Только что всех этих женщин охватила паника при одном упоминании о непредвиденном обходе Завальнюка. И вот, казалось бы, опасность миновала, а они все разочарованы. Не пришел! Оказалось, они ему были не нужны, кто-то был более важный (а может, более любимый), ради которого он заглядывал после ужина в отделение. Или более опасно больной? Догадки, любопытство, обида. Они огорчены, что не услышат от доктора тех спасительных слов утешения, которые каждая из них уже придумала за него. Вот сегодня он скажет: ого, да вы совсем молодцом! Будто связанные с ним плотью, они живут от обхода до обхода, веря в его всемогущество. И не дай господи поколебать эту веру.
— Сегодня он две операции провел, — пытается найти оправдание случившемуся Полетаева. — Этери рассказывала, что одна очень трудно шла, парню вену на ноге протезировали. Под общим, натурально, так потом его еле-еле из наркоза вывели.
— А-а, — соглашается Хомякова, — тогда понятно.
Любка вынимает тушь, принимается нахально наращивать ресницы.
Входит Завальнюк.
Как многие люди, обитательницы 431-й палаты считали, что те толкования, которые они дают поступкам других, только и есть истинные, им не приходило в голову, что они чего-то не понимали или не знали. И нет в мире такого прибора, который мог бы просчитать наши заблуждения на чужой счет.
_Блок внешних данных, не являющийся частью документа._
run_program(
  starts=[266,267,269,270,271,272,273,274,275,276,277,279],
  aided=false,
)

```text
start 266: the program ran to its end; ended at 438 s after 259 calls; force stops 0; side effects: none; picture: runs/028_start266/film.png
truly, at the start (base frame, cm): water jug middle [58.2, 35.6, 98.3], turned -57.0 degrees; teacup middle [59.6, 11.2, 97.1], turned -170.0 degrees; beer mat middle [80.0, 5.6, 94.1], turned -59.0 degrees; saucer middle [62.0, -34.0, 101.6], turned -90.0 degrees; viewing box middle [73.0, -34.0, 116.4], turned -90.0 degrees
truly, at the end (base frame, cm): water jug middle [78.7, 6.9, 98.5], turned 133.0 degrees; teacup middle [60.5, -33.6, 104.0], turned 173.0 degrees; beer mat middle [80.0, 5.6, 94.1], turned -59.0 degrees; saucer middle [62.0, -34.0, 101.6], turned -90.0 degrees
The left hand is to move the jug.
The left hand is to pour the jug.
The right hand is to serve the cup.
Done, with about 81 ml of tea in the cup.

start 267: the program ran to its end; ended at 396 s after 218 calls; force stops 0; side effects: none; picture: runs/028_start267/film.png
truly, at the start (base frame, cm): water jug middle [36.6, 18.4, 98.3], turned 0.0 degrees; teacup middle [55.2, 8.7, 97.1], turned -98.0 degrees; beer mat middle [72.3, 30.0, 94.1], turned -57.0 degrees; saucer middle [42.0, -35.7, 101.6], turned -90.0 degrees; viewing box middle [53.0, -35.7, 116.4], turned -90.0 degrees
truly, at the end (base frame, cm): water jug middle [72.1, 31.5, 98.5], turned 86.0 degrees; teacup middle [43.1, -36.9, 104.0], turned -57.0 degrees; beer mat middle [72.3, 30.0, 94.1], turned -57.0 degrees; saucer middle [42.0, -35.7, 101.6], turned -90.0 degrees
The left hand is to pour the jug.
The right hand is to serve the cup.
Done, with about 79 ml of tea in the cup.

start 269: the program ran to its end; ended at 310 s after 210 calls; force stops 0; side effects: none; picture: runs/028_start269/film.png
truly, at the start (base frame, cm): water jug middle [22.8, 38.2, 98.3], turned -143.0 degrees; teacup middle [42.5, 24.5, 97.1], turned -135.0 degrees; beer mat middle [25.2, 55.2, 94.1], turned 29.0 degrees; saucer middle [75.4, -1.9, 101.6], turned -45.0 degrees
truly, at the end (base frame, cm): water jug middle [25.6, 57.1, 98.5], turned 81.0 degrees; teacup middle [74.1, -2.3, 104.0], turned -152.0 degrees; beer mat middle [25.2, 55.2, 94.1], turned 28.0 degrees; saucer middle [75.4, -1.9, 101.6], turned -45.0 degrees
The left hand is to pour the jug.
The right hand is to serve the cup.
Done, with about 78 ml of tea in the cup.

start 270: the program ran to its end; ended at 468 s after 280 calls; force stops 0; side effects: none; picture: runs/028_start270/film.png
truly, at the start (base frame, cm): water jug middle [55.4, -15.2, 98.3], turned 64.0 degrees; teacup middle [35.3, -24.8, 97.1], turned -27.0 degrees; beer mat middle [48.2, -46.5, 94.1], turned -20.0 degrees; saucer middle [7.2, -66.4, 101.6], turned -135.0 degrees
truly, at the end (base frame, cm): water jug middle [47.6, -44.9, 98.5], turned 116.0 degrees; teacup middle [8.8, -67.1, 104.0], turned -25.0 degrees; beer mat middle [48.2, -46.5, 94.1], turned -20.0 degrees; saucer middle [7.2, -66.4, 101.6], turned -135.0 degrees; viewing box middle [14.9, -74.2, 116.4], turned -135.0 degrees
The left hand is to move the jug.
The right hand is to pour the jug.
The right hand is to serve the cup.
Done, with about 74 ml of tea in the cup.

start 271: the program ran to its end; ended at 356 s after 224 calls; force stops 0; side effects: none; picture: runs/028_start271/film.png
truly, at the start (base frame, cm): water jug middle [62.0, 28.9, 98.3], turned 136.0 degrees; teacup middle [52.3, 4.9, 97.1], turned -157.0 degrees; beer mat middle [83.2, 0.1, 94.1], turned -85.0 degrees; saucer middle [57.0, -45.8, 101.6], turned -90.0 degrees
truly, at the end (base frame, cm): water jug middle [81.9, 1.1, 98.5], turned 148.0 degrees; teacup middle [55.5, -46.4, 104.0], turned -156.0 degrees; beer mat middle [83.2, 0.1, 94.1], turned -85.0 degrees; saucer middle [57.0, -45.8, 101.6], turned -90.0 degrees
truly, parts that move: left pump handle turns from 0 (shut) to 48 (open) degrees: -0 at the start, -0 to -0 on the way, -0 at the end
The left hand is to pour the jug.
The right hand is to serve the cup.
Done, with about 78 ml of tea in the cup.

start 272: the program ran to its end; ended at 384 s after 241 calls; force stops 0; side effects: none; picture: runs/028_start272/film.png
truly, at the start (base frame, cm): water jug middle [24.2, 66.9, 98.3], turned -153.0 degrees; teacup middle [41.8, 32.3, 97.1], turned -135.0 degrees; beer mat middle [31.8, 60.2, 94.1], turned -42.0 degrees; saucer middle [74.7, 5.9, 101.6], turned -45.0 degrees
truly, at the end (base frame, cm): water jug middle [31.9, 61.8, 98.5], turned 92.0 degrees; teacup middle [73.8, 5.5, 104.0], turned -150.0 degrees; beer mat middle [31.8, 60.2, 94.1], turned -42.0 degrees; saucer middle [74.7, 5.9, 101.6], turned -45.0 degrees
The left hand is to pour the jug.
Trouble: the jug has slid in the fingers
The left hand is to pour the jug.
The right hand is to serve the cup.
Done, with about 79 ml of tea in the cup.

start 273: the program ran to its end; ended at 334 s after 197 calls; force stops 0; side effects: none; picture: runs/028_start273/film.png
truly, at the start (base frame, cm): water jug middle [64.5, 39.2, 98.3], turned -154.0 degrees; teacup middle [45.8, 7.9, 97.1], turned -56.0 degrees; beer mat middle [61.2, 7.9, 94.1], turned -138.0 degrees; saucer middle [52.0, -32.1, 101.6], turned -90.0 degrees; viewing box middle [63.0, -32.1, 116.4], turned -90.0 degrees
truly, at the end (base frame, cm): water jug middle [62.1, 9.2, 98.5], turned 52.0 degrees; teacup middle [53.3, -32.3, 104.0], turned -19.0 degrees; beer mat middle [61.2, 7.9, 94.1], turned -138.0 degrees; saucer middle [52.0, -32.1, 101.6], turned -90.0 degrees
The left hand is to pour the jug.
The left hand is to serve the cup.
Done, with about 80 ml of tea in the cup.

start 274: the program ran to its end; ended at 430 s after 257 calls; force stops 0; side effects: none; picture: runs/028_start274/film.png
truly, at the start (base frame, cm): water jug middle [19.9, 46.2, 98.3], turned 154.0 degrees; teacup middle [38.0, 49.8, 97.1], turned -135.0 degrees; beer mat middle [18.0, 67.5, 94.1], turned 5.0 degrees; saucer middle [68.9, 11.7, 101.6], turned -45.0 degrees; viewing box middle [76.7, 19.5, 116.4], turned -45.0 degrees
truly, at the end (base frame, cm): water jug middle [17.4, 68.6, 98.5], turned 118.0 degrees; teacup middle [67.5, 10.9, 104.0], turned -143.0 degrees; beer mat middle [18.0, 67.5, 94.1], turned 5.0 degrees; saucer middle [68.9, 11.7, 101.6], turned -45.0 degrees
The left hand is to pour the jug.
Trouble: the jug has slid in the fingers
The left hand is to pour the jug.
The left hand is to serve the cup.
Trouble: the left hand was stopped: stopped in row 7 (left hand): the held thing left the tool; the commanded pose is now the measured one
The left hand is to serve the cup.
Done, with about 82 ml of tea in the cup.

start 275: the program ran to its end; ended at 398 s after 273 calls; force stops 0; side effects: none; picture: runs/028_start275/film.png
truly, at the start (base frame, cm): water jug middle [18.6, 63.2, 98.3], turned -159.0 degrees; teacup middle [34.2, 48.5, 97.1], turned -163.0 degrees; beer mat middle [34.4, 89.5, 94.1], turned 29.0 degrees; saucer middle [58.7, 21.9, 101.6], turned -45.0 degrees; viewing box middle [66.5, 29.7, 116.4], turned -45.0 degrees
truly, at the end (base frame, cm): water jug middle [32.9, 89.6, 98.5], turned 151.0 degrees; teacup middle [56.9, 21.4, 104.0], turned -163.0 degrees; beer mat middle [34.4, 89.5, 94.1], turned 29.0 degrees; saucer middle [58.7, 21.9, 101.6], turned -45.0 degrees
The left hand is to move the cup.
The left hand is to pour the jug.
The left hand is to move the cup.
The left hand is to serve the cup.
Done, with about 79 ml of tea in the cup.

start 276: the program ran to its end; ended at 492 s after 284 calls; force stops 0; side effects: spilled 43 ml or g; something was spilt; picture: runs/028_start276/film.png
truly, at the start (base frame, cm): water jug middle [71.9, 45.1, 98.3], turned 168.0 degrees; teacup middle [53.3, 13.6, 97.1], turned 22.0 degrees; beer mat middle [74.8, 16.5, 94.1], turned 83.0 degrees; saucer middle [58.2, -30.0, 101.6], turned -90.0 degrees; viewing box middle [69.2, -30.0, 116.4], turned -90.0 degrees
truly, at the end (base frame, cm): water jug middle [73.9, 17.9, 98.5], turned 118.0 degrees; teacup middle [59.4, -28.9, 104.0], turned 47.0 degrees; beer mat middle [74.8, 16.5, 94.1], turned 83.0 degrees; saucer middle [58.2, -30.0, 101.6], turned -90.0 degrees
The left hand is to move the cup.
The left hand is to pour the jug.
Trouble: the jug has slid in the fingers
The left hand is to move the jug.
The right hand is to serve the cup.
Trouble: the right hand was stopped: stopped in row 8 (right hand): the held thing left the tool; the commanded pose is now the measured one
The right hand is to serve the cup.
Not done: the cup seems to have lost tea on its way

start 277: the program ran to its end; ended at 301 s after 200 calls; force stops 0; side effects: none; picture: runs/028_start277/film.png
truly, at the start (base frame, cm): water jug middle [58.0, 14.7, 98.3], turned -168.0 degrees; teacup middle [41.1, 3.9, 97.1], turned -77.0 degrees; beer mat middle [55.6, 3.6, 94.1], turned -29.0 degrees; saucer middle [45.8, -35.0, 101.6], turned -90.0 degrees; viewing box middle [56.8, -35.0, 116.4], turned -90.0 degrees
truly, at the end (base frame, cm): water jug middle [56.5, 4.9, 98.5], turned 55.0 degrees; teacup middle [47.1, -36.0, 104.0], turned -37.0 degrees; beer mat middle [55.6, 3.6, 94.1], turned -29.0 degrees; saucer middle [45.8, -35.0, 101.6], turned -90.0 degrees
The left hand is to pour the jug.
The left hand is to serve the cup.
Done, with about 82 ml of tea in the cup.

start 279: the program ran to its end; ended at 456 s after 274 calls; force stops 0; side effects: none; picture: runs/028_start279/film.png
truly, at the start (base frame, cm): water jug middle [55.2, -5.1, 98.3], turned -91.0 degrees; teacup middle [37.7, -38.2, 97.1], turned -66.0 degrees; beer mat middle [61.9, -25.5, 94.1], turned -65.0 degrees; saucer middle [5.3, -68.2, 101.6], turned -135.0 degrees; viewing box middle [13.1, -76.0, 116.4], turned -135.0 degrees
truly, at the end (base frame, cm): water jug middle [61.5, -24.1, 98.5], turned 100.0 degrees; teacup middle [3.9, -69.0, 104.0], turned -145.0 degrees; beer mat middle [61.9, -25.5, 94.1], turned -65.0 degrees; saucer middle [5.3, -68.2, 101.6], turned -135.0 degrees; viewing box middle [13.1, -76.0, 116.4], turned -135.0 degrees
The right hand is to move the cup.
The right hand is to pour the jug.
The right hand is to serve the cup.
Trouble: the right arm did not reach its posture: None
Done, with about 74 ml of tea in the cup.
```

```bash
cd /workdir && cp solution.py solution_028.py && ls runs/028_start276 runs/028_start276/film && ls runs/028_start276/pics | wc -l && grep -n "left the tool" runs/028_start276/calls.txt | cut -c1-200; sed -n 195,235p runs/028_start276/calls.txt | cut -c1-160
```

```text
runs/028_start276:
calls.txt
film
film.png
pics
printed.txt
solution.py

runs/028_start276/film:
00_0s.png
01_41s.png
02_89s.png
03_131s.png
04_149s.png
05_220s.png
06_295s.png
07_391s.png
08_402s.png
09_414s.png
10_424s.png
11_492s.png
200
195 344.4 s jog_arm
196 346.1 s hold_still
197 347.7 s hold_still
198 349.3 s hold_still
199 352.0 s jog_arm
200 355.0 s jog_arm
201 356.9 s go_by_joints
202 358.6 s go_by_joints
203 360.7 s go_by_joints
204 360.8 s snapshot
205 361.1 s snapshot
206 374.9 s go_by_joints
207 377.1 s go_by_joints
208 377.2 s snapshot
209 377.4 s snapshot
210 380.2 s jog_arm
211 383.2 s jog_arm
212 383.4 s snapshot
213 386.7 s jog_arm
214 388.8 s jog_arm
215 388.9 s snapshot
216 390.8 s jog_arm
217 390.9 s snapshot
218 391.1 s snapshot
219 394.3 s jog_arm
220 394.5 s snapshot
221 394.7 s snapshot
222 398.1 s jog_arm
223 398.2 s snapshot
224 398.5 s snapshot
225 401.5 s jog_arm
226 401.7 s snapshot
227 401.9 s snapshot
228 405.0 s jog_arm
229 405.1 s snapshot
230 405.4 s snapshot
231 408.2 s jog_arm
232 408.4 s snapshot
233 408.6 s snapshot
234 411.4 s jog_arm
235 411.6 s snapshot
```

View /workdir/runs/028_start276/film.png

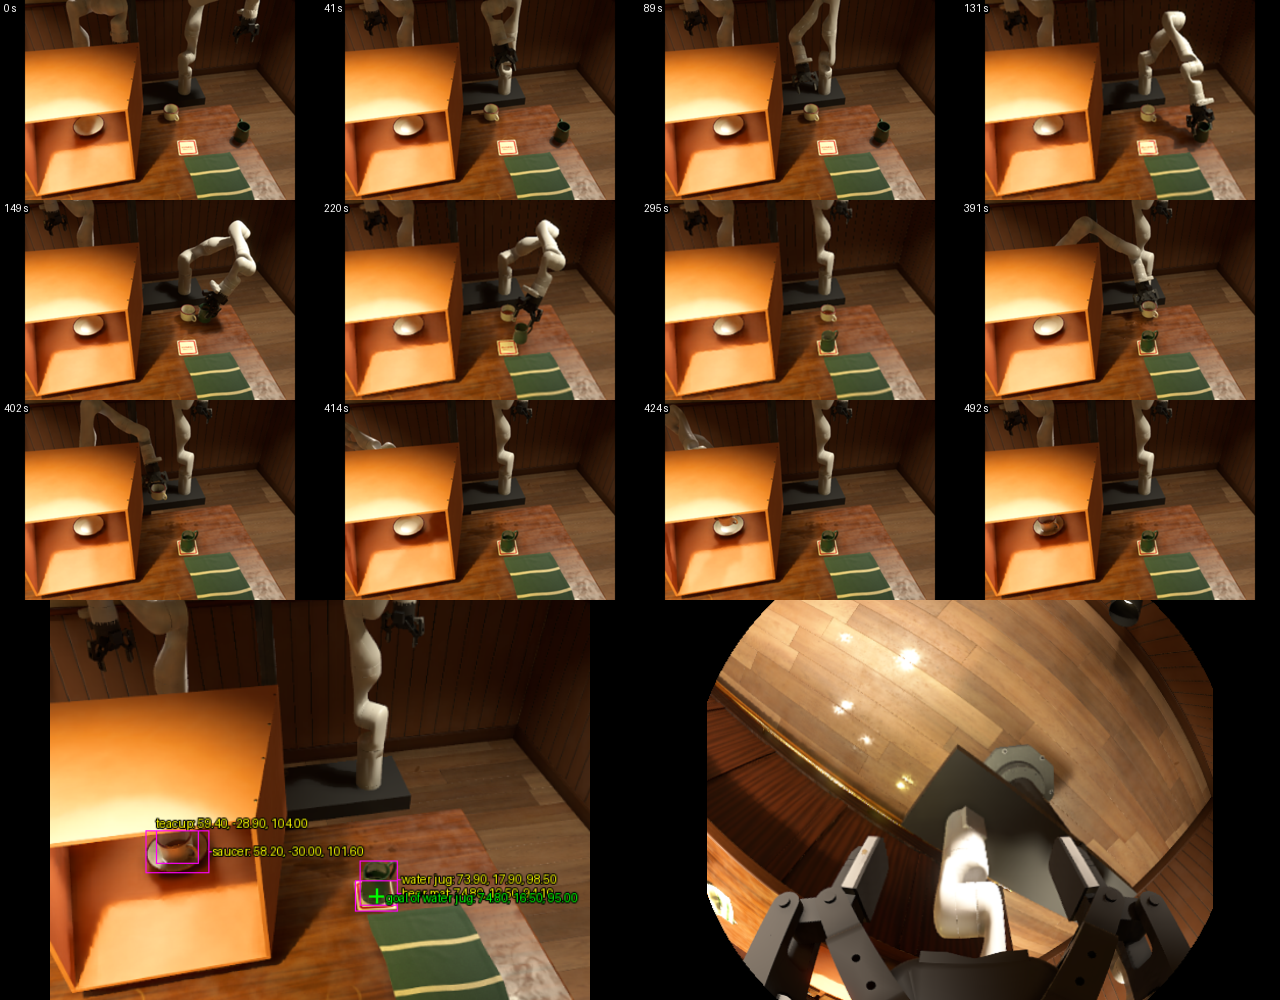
В тот раз Завальнюк вернулся в отделение не потому, что утреннего пациента с трудом вывели из наркоза, не потому, что в обязанности дежурного врача входит вечерний обход послеоперационных и тяжелых больных, а потому, что у девятнадцатилетней Митиной результаты анализов были абсолютно необъяснимые с точки зрения ее диагноза и той лекарственной терапии, которая ей проводилась. РОЭ и лейкоциты, снизившиеся на короткое время, вдруг катастрофически подскочили, в организме гуляла какая-то инфекция. Операцию, назначенную на ту пятницу, приходилось отменять, а Романов уезжал в длительную командировку в Алжир, пятница была последним его операционным днем. Откладывать, довыяснять — значит, оперировать самому, к чему не были подготовлены пока ни Митина, ни ее родные. В оставшиеся несколько дней надо было обнаружить причину странного поведения организма больной. Завальнюк знал, что на ответы больной нельзя положиться, она неуравновешенна, неприязнь вызывала и нагловатая самоуверенность, с которой она держалась, и равнодушие к его назначениям перед операцией. Поговорив с палатной сестрой Этери, Завальнюк выяснил, что Митина своенравна, мало с кем общается из близких, у нее отец, тетка, справлялись о ней сокурсники, по вечерам приходили с мужской половины больные, приносили гитару. Тогда после ужина в 431-ю стекались из всего отделения — слушать. Завальнюку рассказали также, что Митина потихоньку курит в туалете, что о доме никогда не говорит, просила по телефону тетку, чтоб не называла никому больницу, в которой лежит. Свести в единый клубок эту информацию Завальнюк не успел, голова была занята.